ALAN reversed seasonal changes in the abundance of several metabolites in a photoperiod-dependent fashion. Contrary to our expectations, protein levels were not significantly different between any of the experimental treatments (Figure 2B and Supplementary Figure S1B). Many insect species reduce their flight musculature during diapause to conserve energy [78,79], including Cx. pipiens [77]. Diapausing mosquitoes are also generally less active than non-diapausing mosquitoes [26]. Our findings of comparable protein levels between long-day and short-day mosquitoes conflict with these studies, as diapausing mosquitoes were expected to exhibit lower protein abundance as a consequence of reduced musculature. One possible explanation is that the upregulation of other proteins compensated for reduced muscle mass in short-day reared mosquitoes. Insect diapause is associated with the upregulation of storage hexamerins [80,81,82] and a diverse suite of enzymes [83], which may have led to increased protein abundances despite reduced musculature. Additionally, adult mosquitoes were maintained in a 24-well plate for 4 days, which may have led to general reductions in muscle mass due to disuse after being placed in a small enclosure. However, the relationship between disuse and atrophy in insect musculature is unclear. In Drosophila, neither winglessness nor prolonged paralysis was associated with flight muscle degeneration [84], although atrophy was identified in cockroach thoracic muscle, but only after 9 weeks of disuse [85].
While short-day mosquitoes did not demonstrate reduced protein abundance, higher mean protein levels were measured in one cohort of SD + ALAN mosquitoes relative to all other treatments (data not shown). This observation may warrant further investigation, as it could reflect a scenario in which ALAN exposure caused mosquitoes to maintain muscle mass to support flight activity, while still upregulating some diapause-associated proteins. High levels of activity are associated with increased muscle retention in Drosophila [86], and the slight increase in locomotor activity observed in SD + ALAN mosquitoes may therefore have caused some mosquitoes to maintain muscle mass. Such a phenotype would be consistent with our previous work, which found that short-day reared, ALAN exposed mosquitoes were able to garner the high levels of lipids associated with diapause, while preserving host-seeking and reproductive capabilities [61].

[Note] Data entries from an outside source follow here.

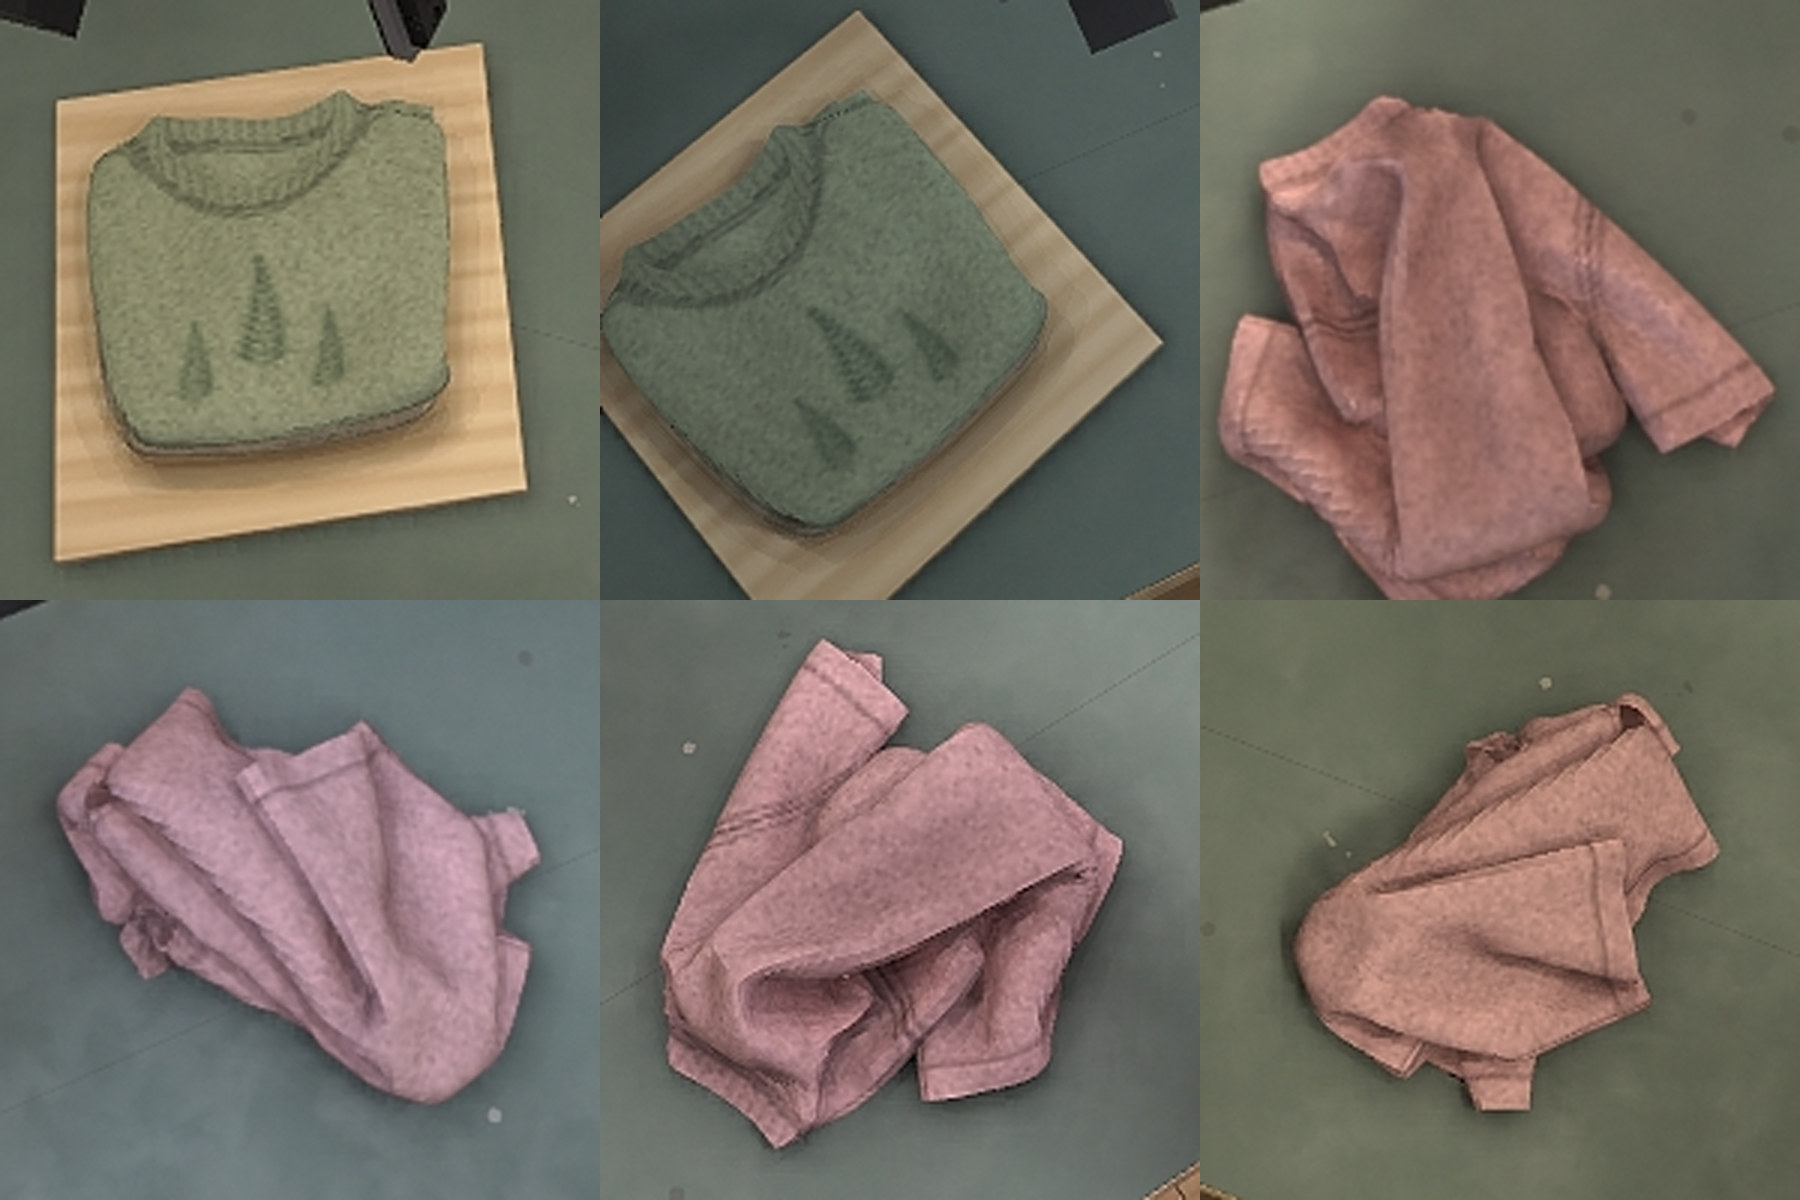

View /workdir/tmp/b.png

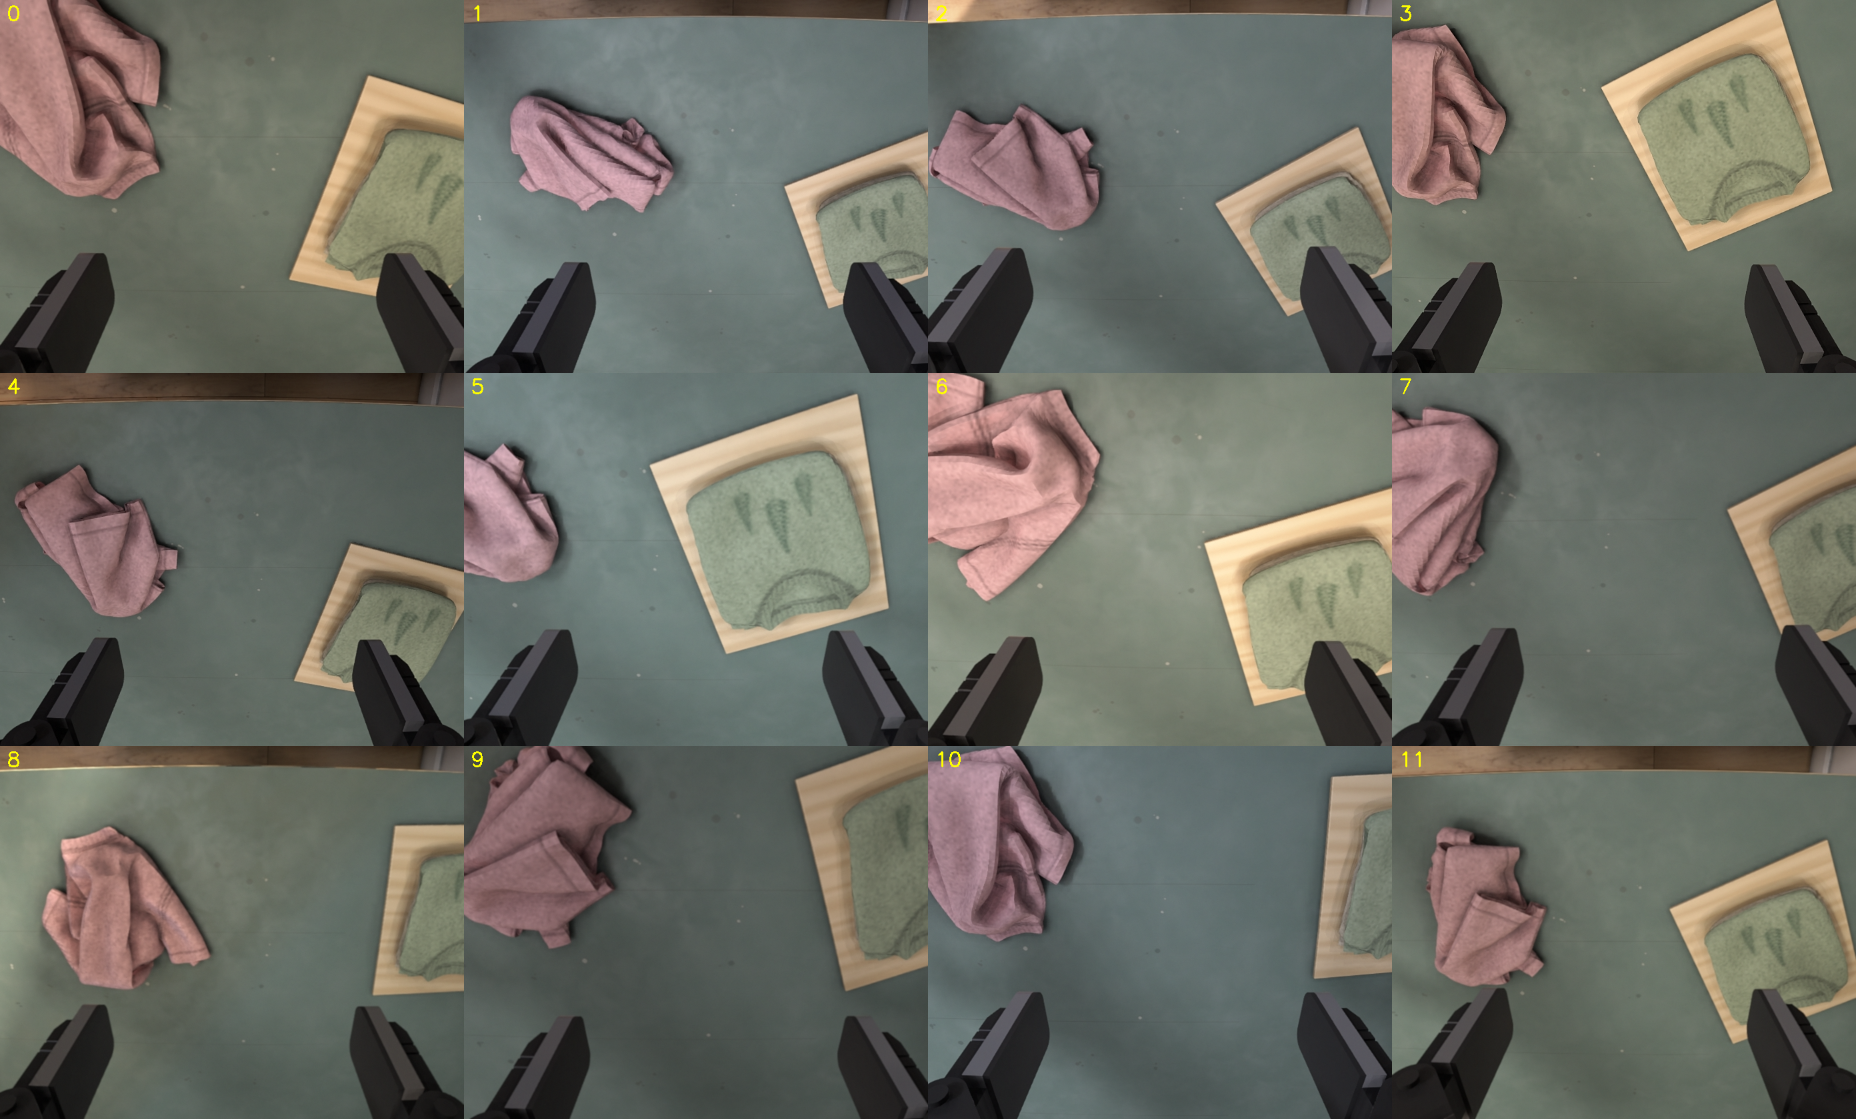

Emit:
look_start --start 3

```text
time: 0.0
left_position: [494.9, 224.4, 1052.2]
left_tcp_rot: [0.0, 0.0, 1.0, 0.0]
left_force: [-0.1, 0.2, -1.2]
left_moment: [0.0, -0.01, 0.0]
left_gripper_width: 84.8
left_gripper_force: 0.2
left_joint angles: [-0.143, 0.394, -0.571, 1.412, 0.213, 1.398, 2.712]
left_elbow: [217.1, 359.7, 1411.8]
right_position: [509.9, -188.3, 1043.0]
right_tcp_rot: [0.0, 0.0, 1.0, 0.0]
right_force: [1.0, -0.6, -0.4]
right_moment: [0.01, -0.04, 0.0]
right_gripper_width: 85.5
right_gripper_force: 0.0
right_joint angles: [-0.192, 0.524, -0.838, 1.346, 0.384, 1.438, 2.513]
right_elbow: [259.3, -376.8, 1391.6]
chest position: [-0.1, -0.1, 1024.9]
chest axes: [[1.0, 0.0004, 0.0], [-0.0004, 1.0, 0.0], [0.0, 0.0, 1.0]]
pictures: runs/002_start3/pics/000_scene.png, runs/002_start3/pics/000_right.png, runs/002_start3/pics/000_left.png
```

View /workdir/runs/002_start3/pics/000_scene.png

Bowen [27] observed more frequent sugar feeding in diapausing Cx. pipiens relative to non-diapausing females. Therefore, we hypothesized that short-day reared females would have higher fructose levels than LD and SD + ALAN mosquitoes. Contrary to these expectations, there were no significant differences in fructose levels (Figure 2C). However, our findings corroborated those of Zhou and Miesfeld [87], who did not find significant differences in glucose content between diapausing and non-diapausing mosquitoes. These authors postulated that diapausing mosquitoes may feed more frequently, but take smaller meals than non-diapausing mosquitoes. Another possibility is that diapausing females may more efficiently convert sugar meals into lipid and glycogen stores.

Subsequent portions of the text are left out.